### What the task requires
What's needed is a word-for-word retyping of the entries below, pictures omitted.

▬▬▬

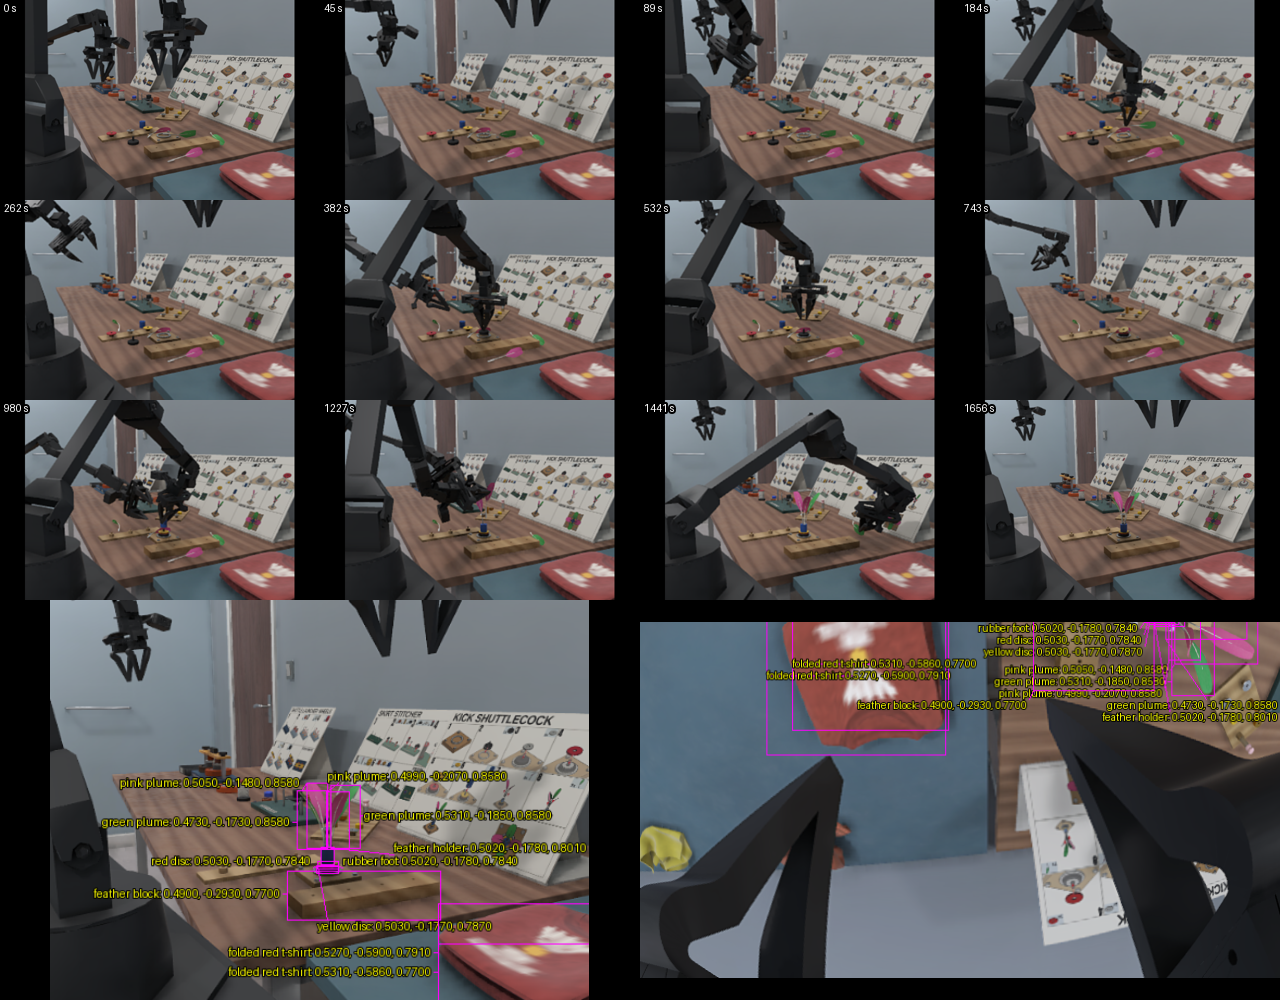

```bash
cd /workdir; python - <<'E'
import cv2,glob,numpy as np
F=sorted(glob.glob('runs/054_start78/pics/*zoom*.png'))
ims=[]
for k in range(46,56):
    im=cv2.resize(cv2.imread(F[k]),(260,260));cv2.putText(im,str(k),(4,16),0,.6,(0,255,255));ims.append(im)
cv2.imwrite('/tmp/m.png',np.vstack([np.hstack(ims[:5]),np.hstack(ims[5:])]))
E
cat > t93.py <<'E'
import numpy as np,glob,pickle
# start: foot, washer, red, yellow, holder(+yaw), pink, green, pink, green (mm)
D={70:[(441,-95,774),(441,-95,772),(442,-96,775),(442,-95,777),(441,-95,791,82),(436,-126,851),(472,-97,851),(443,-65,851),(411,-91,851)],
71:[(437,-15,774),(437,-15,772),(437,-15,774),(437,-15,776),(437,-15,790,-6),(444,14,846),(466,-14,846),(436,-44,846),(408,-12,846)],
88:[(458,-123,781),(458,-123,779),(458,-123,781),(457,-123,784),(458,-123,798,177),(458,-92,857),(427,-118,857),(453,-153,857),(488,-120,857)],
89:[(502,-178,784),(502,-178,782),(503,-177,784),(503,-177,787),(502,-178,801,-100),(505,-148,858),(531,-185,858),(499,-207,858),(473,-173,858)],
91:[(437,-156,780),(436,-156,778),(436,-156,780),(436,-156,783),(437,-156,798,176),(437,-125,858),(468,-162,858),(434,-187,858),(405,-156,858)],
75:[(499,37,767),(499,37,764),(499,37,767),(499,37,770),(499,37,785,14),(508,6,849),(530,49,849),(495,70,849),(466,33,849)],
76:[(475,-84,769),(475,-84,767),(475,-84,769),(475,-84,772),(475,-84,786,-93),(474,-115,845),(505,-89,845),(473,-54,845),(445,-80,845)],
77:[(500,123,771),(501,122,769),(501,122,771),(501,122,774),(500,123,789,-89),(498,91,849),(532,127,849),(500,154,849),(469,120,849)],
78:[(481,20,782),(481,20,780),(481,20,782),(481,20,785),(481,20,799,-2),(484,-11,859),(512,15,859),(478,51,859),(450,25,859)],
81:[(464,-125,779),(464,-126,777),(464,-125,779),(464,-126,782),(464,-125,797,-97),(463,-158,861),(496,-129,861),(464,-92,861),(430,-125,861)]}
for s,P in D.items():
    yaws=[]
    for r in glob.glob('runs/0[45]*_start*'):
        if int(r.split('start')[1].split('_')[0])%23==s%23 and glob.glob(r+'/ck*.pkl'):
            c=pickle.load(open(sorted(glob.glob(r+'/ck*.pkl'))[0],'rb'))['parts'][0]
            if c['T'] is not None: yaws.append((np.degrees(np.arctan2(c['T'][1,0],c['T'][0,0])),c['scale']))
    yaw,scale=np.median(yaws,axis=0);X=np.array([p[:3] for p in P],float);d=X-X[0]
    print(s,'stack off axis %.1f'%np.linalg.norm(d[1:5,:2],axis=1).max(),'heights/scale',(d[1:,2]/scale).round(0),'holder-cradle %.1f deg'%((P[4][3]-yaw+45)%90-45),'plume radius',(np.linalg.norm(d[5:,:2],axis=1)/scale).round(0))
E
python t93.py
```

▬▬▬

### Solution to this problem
```bash
cd /workdir; python - <<'E'
import cv2,glob,numpy as np
F=sorted(glob.glob('runs/054_start78/pics/*zoom*.png'))
ims=[]
for k in range(46,56):
    im=cv2.resize(cv2.imread(F[k]),(260,260));cv2.putText(im,str(k),(4,16),0,.6,(0,255,255));ims.append(im)
cv2.imwrite('/tmp/m.png',np.vstack([np.hstack(ims[:5]),np.hstack(ims[5:])]))
E
cat > t93.py <<'E'
import numpy as np,glob,pickle
# start: foot, washer, red, yellow, holder(+yaw), pink, green, pink, green (mm)
D={70:[(441,-95,774),(441,-95,772),(442,-96,775),(442,-95,777),(441,-95,791,82),(436,-126,851),(472,-97,851),(443,-65,851),(411,-91,851)],
71:[(437,-15,774),(437,-15,772),(437,-15,774),(437,-15,776),(437,-15,790,-6),(444,14,846),(466,-14,846),(436,-44,846),(408,-12,846)],
88:[(458,-123,781),(458,-123,779),(458,-123,781),(457,-123,784),(458,-123,798,177),(458,-92,857),(427,-118,857),(453,-153,857),(488,-120,857)],
89:[(502,-178,784),(502,-178,782),(503,-177,784),(503,-177,787),(502,-178,801,-100),(505,-148,858),(531,-185,858),(499,-207,858),(473,-173,858)],
91:[(437,-156,780),(436,-156,778),(436,-156,780),(436,-156,783),(437,-156,798,176),(437,-125,858),(468,-162,858),(434,-187,858),(405,-156,858)],
75:[(499,37,767),(499,37,764),(499,37,767),(499,37,770),(499,37,785,14),(508,6,849),(530,49,849),(495,70,849),(466,33,849)],
76:[(475,-84,769),(475,-84,767),(475,-84,769),(475,-84,772),(475,-84,786,-93),(474,-115,845),(505,-89,845),(473,-54,845),(445,-80,845)],
77:[(500,123,771),(501,122,769),(501,122,771),(501,122,774),(500,123,789,-89),(498,91,849),(532,127,849),(500,154,849),(469,120,849)],
78:[(481,20,782),(481,20,780),(481,20,782),(481,20,785),(481,20,799,-2),(484,-11,859),(512,15,859),(478,51,859),(450,25,859)],
81:[(464,-125,779),(464,-126,777),(464,-125,779),(464,-126,782),(464,-125,797,-97),(463,-158,861),(496,-129,861),(464,-92,861),(430,-125,861)]}
for s,P in D.items():
    yaws=[]
    for r in glob.glob('runs/0[45]*_start*'):
        if int(r.split('start')[1].split('_')[0])%23==s%23 and glob.glob(r+'/ck*.pkl'):
            c=pickle.load(open(sorted(glob.glob(r+'/ck*.pkl'))[0],'rb'))['parts'][0]
            if c['T'] is not None: yaws.append((np.degrees(np.arctan2(c['T'][1,0],c['T'][0,0])),c['scale']))
    yaw,scale=np.median(yaws,axis=0);X=np.array([p[:3] for p in P],float);d=X-X[0]
    print(s,'stack off axis %.1f'%np.linalg.norm(d[1:5,:2],axis=1).max(),'heights/scale',(d[1:,2]/scale).round(0),'holder-cradle %.1f deg'%((P[4][3]-yaw+45)%90-45),'plume radius',(np.linalg.norm(d[5:,:2],axis=1)/scale).round(0))
E
python t93.py
```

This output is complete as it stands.